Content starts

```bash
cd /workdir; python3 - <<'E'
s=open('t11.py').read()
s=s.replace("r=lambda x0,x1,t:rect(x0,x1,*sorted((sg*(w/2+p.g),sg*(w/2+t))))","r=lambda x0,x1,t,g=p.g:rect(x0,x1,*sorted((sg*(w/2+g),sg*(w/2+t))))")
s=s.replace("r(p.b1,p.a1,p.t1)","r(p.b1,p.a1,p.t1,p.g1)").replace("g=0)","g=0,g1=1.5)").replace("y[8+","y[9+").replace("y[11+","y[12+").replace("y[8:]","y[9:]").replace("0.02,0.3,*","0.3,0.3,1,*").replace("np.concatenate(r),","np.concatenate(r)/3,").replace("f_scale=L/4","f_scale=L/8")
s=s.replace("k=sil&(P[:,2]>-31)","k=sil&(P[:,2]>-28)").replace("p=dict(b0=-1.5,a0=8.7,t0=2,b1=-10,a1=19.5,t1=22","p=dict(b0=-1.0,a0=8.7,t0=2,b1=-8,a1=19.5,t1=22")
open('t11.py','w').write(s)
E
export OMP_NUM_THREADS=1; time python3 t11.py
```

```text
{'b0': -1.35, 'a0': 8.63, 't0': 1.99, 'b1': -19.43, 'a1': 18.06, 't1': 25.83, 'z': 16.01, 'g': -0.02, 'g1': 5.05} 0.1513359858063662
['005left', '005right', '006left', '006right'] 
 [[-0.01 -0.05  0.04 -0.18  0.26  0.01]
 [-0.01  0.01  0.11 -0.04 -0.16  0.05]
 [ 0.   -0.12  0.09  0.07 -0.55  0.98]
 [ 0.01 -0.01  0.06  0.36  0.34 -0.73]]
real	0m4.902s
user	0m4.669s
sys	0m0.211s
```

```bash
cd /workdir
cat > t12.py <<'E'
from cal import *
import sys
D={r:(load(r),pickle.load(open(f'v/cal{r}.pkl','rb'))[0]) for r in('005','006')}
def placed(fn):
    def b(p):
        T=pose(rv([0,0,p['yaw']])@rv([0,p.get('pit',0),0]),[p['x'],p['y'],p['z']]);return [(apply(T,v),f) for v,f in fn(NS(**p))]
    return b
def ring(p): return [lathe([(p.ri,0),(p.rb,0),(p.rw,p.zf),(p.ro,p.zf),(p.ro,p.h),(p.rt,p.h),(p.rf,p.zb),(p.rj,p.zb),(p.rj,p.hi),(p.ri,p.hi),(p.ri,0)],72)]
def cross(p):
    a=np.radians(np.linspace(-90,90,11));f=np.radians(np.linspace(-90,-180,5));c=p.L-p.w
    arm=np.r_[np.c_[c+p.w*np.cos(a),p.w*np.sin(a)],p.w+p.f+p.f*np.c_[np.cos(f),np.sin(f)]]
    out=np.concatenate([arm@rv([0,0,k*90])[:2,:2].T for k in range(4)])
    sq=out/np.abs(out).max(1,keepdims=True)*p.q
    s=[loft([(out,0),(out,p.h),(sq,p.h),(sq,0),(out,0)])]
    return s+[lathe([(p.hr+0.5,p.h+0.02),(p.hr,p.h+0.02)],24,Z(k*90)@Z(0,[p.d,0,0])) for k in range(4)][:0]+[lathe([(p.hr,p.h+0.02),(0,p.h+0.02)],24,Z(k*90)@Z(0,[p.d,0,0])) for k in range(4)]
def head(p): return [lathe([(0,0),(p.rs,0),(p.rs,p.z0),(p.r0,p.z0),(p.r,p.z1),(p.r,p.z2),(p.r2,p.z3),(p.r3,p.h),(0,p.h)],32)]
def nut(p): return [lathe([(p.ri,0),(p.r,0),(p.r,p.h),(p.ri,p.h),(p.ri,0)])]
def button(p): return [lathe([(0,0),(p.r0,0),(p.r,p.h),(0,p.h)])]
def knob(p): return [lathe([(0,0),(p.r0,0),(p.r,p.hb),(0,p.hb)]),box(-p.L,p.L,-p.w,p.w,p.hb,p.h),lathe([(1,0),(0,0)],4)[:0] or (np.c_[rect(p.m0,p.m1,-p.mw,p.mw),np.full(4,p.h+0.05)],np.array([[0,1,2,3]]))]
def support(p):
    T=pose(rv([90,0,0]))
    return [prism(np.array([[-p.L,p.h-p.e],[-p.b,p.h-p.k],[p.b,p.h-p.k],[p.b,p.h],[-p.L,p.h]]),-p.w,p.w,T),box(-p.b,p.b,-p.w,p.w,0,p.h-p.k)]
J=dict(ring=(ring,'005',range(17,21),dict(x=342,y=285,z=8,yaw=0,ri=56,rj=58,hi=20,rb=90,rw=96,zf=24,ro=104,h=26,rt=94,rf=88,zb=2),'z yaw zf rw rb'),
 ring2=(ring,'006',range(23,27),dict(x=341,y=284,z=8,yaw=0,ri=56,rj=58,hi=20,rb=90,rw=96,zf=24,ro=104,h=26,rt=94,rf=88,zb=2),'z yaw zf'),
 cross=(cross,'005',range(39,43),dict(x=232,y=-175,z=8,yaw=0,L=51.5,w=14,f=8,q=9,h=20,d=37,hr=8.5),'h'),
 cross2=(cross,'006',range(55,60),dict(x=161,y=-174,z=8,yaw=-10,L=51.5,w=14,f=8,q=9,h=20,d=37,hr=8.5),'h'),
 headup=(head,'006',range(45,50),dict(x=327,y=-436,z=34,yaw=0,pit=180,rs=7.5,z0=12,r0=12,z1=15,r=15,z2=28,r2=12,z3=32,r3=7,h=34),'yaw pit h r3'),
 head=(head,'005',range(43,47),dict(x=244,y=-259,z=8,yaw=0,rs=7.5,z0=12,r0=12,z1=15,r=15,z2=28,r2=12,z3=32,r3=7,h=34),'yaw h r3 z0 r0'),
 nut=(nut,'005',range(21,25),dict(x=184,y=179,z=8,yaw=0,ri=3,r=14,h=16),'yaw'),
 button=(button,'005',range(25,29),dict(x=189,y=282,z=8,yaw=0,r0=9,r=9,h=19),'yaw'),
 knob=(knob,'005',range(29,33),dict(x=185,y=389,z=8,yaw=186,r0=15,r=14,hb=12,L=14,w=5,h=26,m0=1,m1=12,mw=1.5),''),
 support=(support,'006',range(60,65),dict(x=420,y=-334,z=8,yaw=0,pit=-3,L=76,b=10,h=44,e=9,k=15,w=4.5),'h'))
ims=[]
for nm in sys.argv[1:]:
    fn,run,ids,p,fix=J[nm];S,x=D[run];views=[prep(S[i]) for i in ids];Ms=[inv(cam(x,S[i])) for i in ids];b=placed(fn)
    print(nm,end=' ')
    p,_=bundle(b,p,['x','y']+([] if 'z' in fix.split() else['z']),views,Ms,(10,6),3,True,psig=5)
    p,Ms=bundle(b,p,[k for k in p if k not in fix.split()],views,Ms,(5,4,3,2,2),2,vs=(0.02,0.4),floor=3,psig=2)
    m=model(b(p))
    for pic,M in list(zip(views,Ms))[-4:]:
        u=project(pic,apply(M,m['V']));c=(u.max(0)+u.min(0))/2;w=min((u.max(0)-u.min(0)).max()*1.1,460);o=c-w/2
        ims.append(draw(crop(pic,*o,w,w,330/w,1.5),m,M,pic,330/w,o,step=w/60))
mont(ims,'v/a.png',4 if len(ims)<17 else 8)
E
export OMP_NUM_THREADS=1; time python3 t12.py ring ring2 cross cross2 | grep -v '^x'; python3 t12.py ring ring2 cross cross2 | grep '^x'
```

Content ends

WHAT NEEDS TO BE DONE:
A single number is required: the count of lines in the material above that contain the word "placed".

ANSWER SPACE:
2